No faltan en esta colección de los Cuentos amatorios las románticas historias amorosas que desembocan en  trágicas muertes: en este sentido, “El clavo” (1853) y “Novela natural” son absolutas obras maestras de la producción alarconiana.

Otras composiciones menores de esta colección resultan, también, valiosas por otros motivos. Así, “La última calaverada” (1874) ensaya la fórmula de las idas y venidas, encuentros y desencuentros de El sombrero de tres picos y “El abrazo de Vergara” (1854) plantea de forma explosiva el recurrente tema de la misteriosa pasajera de la diligencia, por la que el narrador siente una creciente y muda atracción. Por cierto, este último relato, verdadera cumbre del relato erótico español, concluye con una traviesa aclaración sobre su engañoso nombre: “El título de la presente novelilla te hizo creer que se trataba de Espartero y de Maroto… ¡Qué lamentable equivocación!”.

Aquí y allá, mal que le hubiera de pesar al moralista Alarcón, su prosa resulta electrizante a la hora de describir la pura atracción física, la desbocada tentación sensual… Sus descripciones de la belleza femenina son, asimismo, rotundas exposiciones de los encantos sensuales de la mujer: así, por ejemplo, el narrador de “La última calaverada” describe a su amante como “rica de formas y gallarda de movimientos” y, tras otros pormenores, concluye exclamando: “¡Parecía la estatua viva del pecado!”

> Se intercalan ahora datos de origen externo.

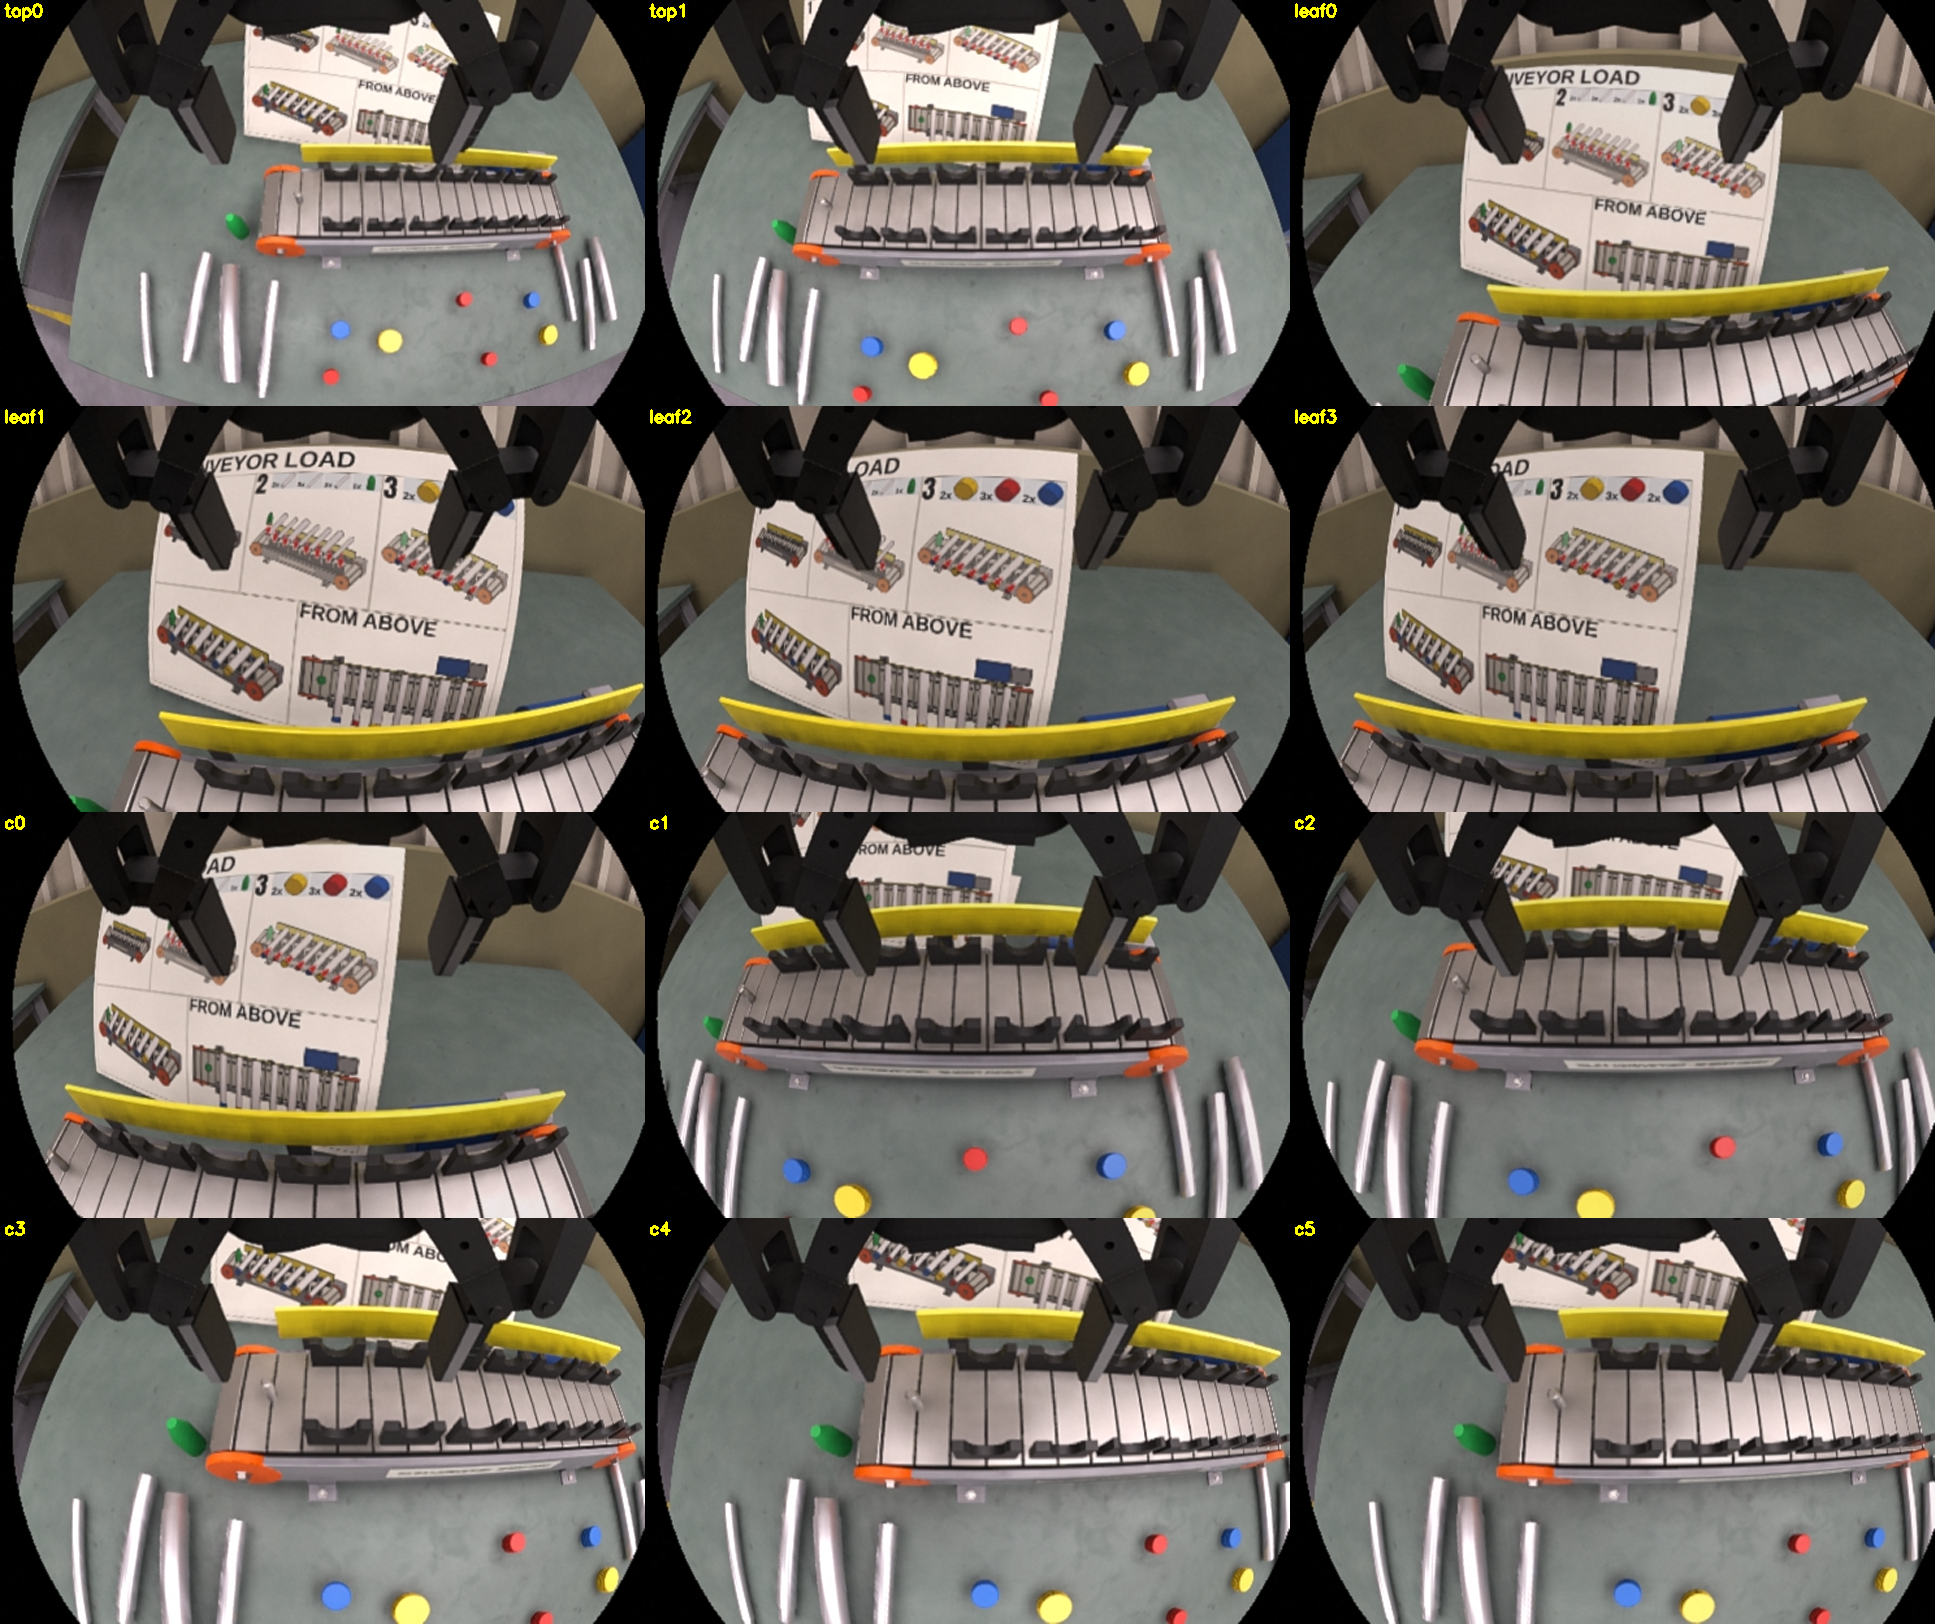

En la colección de cuentos de Alarcón dedicada a Narraciones inverosímiles, recogió el autor una serie de relatos fantásticos y de terror. Junto con algunas de las leyendas de Bécquer, estas primicias del género en nuestra lengua siguen la estela narrativa de Edgard Allan Poe (1809-1849).

El sorprendente cuento fantástico “El amigo de la muerte” (1852) desarrolla un enredo amoroso en el que el infortunado protagonista Gil Gil es socorrido por la misteriosa Muerte. Pese a su irregular desenlace, esta narración ofrece situaciones memorables, entre otras la audiencia del rey Felipe V a Gil Gil en el palacio real de La Granja de San Ildefonso, la presencia de nuestro protagonista ante el lecho de muerte del rey Luis I en 1724…

En otra de las narraciones de esta serie, un ingeniero de Montes destinado a la provincia de Albacete cuenta la inquietante historia de los aciagos encuentros de su amigo Telesforo con “La mujer alta” (1881).